Weixin OpenClaw Login

Security checks across malware telemetry and agentic risk

Overview

This skill fits its Weixin/OpenClaw login purpose, but it handles login URLs, QR tokens, bot tokens, and local account files without clearly warning users that they are secrets.

Review before installing. Use this only if you trust the Tencent Weixin OpenClaw package and need this login workflow. Treat QR URLs, qrcode values, bot_token, ilink_user_id, terminal output from the polling script, and files under `~/.openclaw/openclaw-weixin/` as secrets; do not paste them into chats, tickets, logs, screenshots, or repositories unless fully redacted.

SkillSpector

By NVIDIA
Vulnerability Patterns
  • Data ExfiltrationExternal Transmission, Env Variable Harvesting, File System Enumeration
  • Prompt InjectionInstruction Override, Hidden Instructions, Exfiltration Commands
  • Privilege EscalationExcessive Permissions, Sudo/Root Execution, Credential Access
  • Supply ChainUnpinned Dependencies, External Script Fetching, Obfuscated Code
  • Excessive AgencyUnrestricted Tool Access, Autonomous Decision Making, Scope Creep
Findings (4)

Missing User Warnings

Medium
Confidence
88% confidence
Finding
The skill instructs users to fetch login QR URLs and poll login status tokens from Tencent endpoints without warning that the qrcode token and returned fields may be login-session artifacts.
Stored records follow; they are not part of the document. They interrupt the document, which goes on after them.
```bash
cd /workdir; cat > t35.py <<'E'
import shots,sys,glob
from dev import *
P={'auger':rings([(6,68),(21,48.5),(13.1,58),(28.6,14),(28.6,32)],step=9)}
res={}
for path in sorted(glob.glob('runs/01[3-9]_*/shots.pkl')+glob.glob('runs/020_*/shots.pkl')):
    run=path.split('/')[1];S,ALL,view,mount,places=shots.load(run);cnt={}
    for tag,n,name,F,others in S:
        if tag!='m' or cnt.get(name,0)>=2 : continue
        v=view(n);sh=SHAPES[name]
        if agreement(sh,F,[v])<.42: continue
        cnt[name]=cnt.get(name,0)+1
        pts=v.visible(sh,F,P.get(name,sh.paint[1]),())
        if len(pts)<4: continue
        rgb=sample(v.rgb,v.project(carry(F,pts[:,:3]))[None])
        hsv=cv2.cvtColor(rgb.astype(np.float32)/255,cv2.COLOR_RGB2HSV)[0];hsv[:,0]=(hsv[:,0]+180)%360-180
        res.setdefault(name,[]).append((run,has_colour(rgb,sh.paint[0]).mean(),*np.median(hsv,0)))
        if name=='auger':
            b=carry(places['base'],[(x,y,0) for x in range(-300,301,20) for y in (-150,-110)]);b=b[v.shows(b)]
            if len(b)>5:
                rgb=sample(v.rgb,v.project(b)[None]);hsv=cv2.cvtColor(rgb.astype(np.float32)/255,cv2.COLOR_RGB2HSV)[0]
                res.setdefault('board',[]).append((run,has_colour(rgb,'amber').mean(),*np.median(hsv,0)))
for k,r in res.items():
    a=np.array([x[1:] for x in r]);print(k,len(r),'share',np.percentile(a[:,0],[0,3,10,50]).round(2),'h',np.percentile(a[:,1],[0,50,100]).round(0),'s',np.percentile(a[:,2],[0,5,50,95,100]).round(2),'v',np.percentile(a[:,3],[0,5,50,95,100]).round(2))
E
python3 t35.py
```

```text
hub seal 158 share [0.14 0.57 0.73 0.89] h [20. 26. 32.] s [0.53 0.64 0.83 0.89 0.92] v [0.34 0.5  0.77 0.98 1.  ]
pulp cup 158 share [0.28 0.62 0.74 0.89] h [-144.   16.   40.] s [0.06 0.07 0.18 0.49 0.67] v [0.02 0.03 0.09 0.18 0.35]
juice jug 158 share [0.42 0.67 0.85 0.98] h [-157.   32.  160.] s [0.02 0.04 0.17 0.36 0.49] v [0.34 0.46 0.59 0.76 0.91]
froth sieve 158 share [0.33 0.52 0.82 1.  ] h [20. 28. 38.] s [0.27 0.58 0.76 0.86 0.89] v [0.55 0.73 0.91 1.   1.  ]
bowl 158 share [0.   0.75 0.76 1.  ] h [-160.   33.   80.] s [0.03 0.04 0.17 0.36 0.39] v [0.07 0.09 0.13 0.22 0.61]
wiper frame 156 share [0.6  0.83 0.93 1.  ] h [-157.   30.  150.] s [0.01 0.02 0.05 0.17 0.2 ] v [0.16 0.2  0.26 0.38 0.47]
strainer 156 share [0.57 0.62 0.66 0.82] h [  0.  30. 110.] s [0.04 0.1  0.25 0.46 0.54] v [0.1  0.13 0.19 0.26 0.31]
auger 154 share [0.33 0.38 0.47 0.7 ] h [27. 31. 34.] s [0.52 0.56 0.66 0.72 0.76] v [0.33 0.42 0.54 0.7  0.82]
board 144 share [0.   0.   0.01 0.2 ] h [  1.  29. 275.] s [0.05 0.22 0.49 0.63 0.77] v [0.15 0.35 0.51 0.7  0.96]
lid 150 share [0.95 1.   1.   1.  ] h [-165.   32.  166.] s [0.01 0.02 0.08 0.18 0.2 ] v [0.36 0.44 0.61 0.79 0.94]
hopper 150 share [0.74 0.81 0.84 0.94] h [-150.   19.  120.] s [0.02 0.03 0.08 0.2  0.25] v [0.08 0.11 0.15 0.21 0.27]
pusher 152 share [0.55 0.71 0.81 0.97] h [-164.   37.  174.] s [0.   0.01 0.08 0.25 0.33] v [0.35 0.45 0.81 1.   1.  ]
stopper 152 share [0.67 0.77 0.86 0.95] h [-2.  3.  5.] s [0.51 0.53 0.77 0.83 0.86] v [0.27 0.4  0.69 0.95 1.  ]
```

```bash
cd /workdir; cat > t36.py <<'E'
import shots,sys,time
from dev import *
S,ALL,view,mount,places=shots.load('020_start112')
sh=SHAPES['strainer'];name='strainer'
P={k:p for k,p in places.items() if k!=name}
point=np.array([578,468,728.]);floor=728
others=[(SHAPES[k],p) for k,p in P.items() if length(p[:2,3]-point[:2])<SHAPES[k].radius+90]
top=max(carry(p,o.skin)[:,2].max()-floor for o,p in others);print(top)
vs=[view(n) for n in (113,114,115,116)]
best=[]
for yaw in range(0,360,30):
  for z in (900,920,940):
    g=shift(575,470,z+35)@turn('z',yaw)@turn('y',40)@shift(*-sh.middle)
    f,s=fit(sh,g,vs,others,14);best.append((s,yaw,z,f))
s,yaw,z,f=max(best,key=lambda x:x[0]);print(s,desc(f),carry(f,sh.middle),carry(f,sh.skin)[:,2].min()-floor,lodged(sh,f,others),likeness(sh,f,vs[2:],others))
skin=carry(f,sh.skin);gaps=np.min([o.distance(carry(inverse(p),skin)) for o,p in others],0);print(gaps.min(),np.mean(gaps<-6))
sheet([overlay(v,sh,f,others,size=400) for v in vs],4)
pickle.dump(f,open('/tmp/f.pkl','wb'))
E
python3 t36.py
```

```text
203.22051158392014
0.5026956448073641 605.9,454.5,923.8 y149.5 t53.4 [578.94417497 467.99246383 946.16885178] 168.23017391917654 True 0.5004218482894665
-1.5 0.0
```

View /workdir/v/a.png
In a login-flow skill, omission of handling guidance increases the chance users expose tokens in shell history, logs, screenshots, or shared terminals, enabling account/session misuse or privacy leakage.

Missing User Warnings

Medium
Confidence
95% confidence
Finding
The skill points users to local state files that contain bot tokens and even shows the token-bearing JSON shape, but does not label these files as secrets or warn against copying, sharing, or loosening permissions. Anyone who gains access to these files could potentially reuse the token to impersonate the connected Weixin/OpenClaw account or disrupt the integration.

Missing User Warnings

Medium
Confidence
92% confidence
Finding
The document explicitly recommends sharing the raw QR-code login URL because it is more reliable than the rendered terminal QR code, but it does not treat that URL as an authentication secret. In this login flow, the raw QR URL is the actual login carrier; anyone who receives or intercepts it may be able to scan and bind the session, enabling unauthorized account access or session hijacking.

Missing User Warnings

Medium
Confidence
95% confidence
Finding
The notes include a successful response containing `bot_token` and describe exact local credential storage paths without warning that these are secrets. This materially lowers the barrier to credential theft: users may paste live tokens into support channels or expose stored account files, leading to account takeover, replay of authenticated sessions, or broader compromise of the connected OpenClaw/Weixin integration.

VirusTotal

64/64 vendors flagged this skill as clean.

View on VirusTotal

Static analysis

No suspicious patterns detected.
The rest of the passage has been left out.